At the end of May 2016, large parts of Europe were affected by severe convective precipitation. Flash floods in several places in southern Germany led to fatalities. Further to the west, the River Seine burst its banks. The peak flow in Paris, which was reached in the early hours of 4 June, was the highest since 1982.
ECMWF’s forecast index for extreme weather showed the risk of extreme precipitation in the affected regions several days in advance. The Centre’s precipitation and temperature forecasts feed into flood forecasts issued by the EU’s Copernicus Emergency Management Service (EMS). These indicated the possibility of an event with a 20-year return period in Paris as early as 25 May.
Record precipitation
According to the French national meteorological service, Météo-France, May 2016 was the wettest since 1960 in the Île-de-France region.
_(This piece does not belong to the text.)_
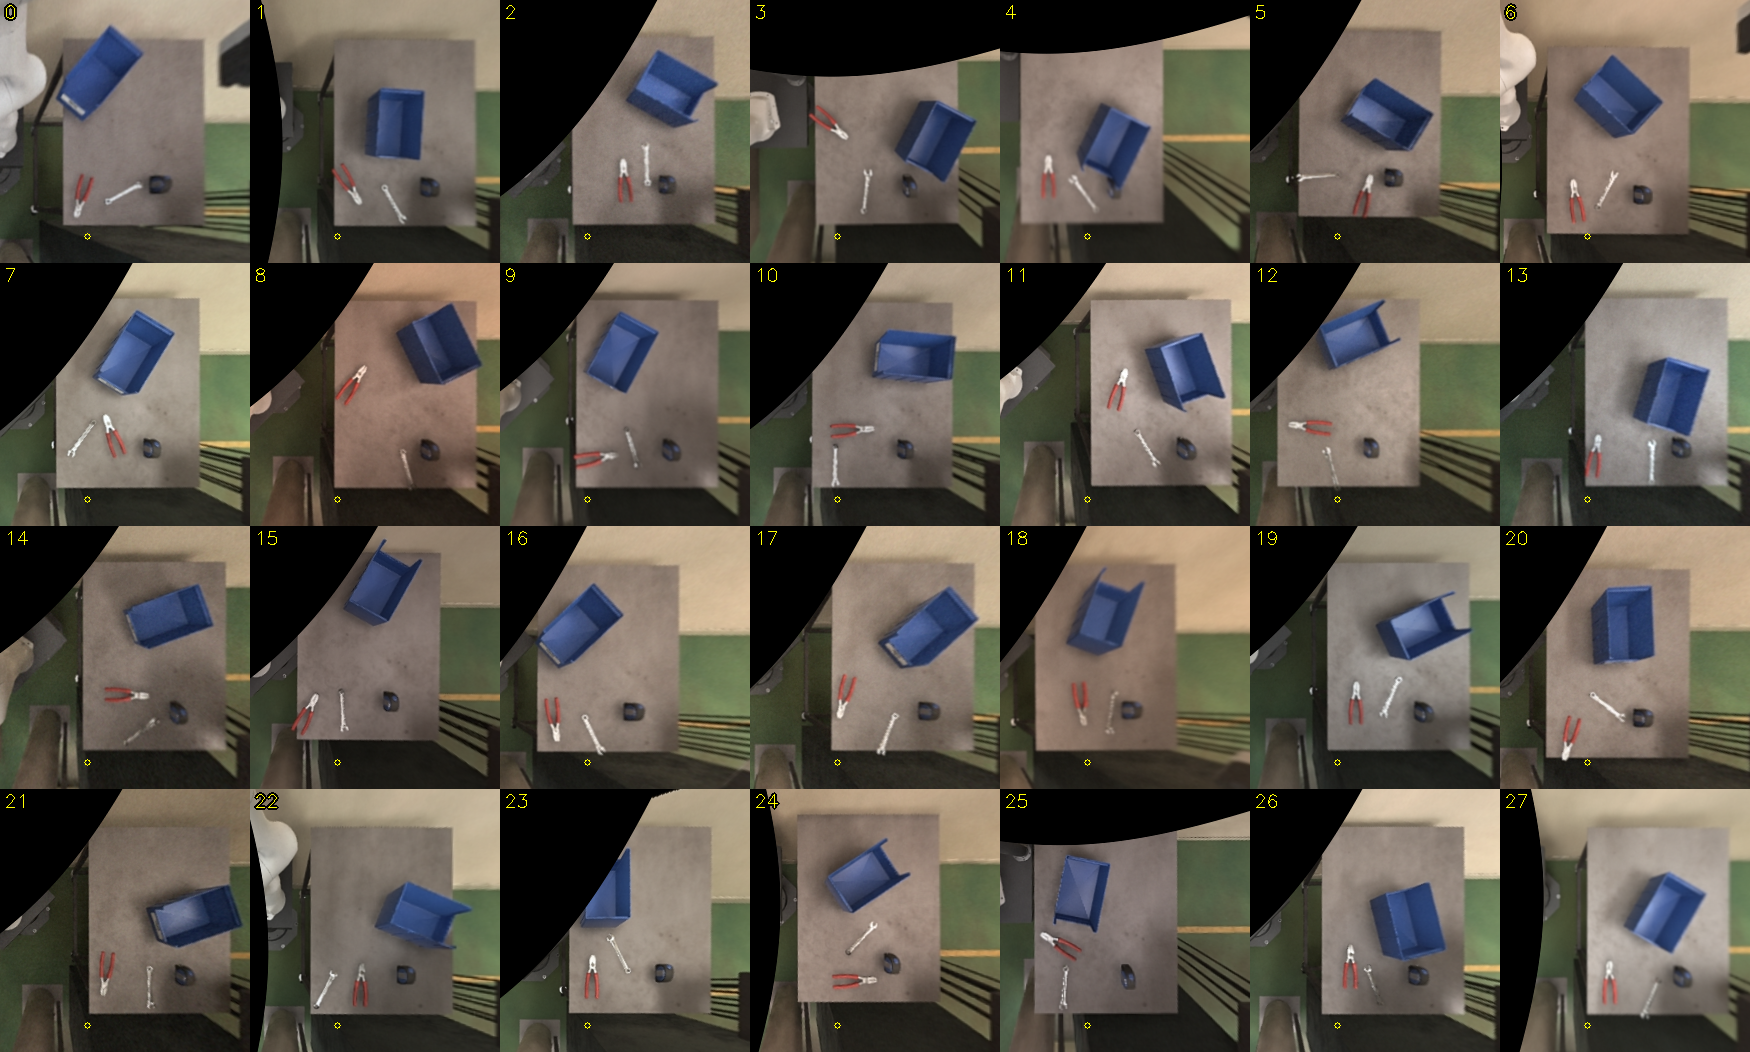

At the Paris-Montsouris weather station, the monthly total reached 179 mm, about three times as much as the climatological average, beating the previous record of 133 mm reached in May 1992. In the catchment area for the Seine, the soil was wet even before the most intense rainfall, which occurred around 30 May. As part of the ongoing project to collect high-density observations from national networks for verification purposes, ECMWF receives precipitation data from about 1,100 weather stations in France, a much higher number than the 190 SYNOP stations from which data is received through the Global Telecommunication System. These data enable ECMWF to better understand the spatial structure of precipitation events such as this. For 30 May 06 UTC to 31 May 06 UTC, almost all stations in northern-central France reported more than 20 mm accumulated precipitation, with a number of stations reaching 40 mm and a few more than 60 mm, which is equivalent to about a month's worth of rain. The precipitation was caused by an upper-level cut-off low that had a destabilising effect on the atmosphere and brought warm air northwards on its eastern side.
Extreme Forecast Index
ECMWF produces the Extreme Forecast Index (EFI) and the Shift of Tails (SOT) to help identify areas at risk of extreme weather. Both products compare the probability distribution function (PDF) derived from the ensemble forecast with the climatological PDF derived from a reforecast dataset. While the EFI measures the integrated shift of the PDF in the forecast, the SOT focuses on the extreme tail of the distribution. The forecast from 25 May 12 UTC indicated an increased risk of extreme precipitation for the 3-day period 29–31 May. High SOT values indicate that a few ensemble members predict extreme precipitation. The early detection of the risk of extreme precipitation was due to the large-scale forcing. Although the forecasting system is not able to correctly predict individual convective cells, the increased probability of such cells
is predictable.
Flood forecasts
The European Flood Awareness System (EFAS) uses precipitation and temperature forecasts from ECMWF, the German national meteorological service (DWD) and the COSMO consortium (COSMO Limited-Area Ensemble Prediction System forecasts) as forcings for its flood forecasts (https://www.efas.eu/user-information.html). EFAS produces medium-range probabilistic flood forecasts across Europe as part of the Copernicus Emergency Management Service – Early Warning Systems. In the figures presented here, the ECMWF ensemble forecast and high-resolution (deterministic) forecast are presented together with the DWD’s deterministic forecast. COSMO-LEPS short-range forecasts were similar to ECMWF’s predictions in this case.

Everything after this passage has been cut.